The offences for which these men and woman were lynched range from stealing seventy-five cents and talking with white girls over the telephone, to rape and murder. Here is the list:
In making my study I visited four towns where lynchings had taken place, two in the South, Statesboro in Ga. and Huntsville in Ala.; and two in the North, Springfield, O., and Danville, Ill.
I.—LYNCHING IN THE SOUTH
Statesboro, Ga., where two Negroes were burned alive under the most shocking circumstances, on August 16, 1904, is a thrifty county seat located about seventy miles from Savannah.
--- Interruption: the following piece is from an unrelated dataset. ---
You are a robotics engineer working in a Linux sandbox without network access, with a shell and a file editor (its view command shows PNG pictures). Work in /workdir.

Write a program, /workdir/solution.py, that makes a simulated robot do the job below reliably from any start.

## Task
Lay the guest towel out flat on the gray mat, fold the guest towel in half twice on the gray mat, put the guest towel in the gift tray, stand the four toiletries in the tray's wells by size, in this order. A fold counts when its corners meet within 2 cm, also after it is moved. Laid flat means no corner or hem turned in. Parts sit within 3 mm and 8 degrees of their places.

For a hundred years a settlement has existed there, but it was not until the people discovered the wealth of the turpentine forests and of the sea-island cotton industry that the town became highly prosperous. Since 1890 it has doubled in population every five years, having in 1904 some 2,500 people. Most of the town is newly built. A fine, new court-house stands in the city square, and there are new churches, a large, new academy, a new water-works system and telephones, electric lights, rural free delivery—everywhere the signs of improvement and progress. It is distinctly a town of the New South, developed almost exclusively by the energy of Southerners and with Southern money. Its population is pure American, mostly of old Carolina, Georgia, and Virginia stock. Fully 70 per cent. of the inhabitants are church members—Baptists, Presbyterians, and Methodists—and the town has not had a saloon in twenty-five years and rarely has a case of drunkenness. There are no beggars and practically no tramps. A poorhouse, built several years ago, had to be sold because no one would go to it. The farms are small, for the most part, and owned by the farmers themselves; only 8 per cent. of them are mortgaged. There are schools for both white and coloured children, though the school year is short and education not compulsory.
In short, this is a healthy, temperate, progressive American town—a country city, self-respecting, ambitious, with a good future before it—the future of the New South.
Character of the Negro Population
About 40 per cent. of the population of the county consists of Negroes. Here as elsewhere there are to be found two very distinct kinds of Negroes—as distinct as the classes of white men. The first of these is the self-respecting, resident Negro. Sometimes he is a land-owner, more often a renter; he is known to the white people, employed by them, and trusted by them. In Statesboro, as in most of the South, a large proportion of the Negroes are of this better class. On the other hand, one finds everywhere many of the so-called “worthless Negroes,” perhaps a growing class, who float from town to town, doing rough work, having no permanent place of abode, not known to the white population generally. The turpentine industry has brought many such Negroes to the neighbourhood of Statesboro. Living in the forest near the turpentine-stills, and usually ignorant and lazy, they and all their kind, both in the country districts and in the city, are doubly unfortunate in coming into contact chiefly with the poorer class of white people, whom they often meet as industrial competitors.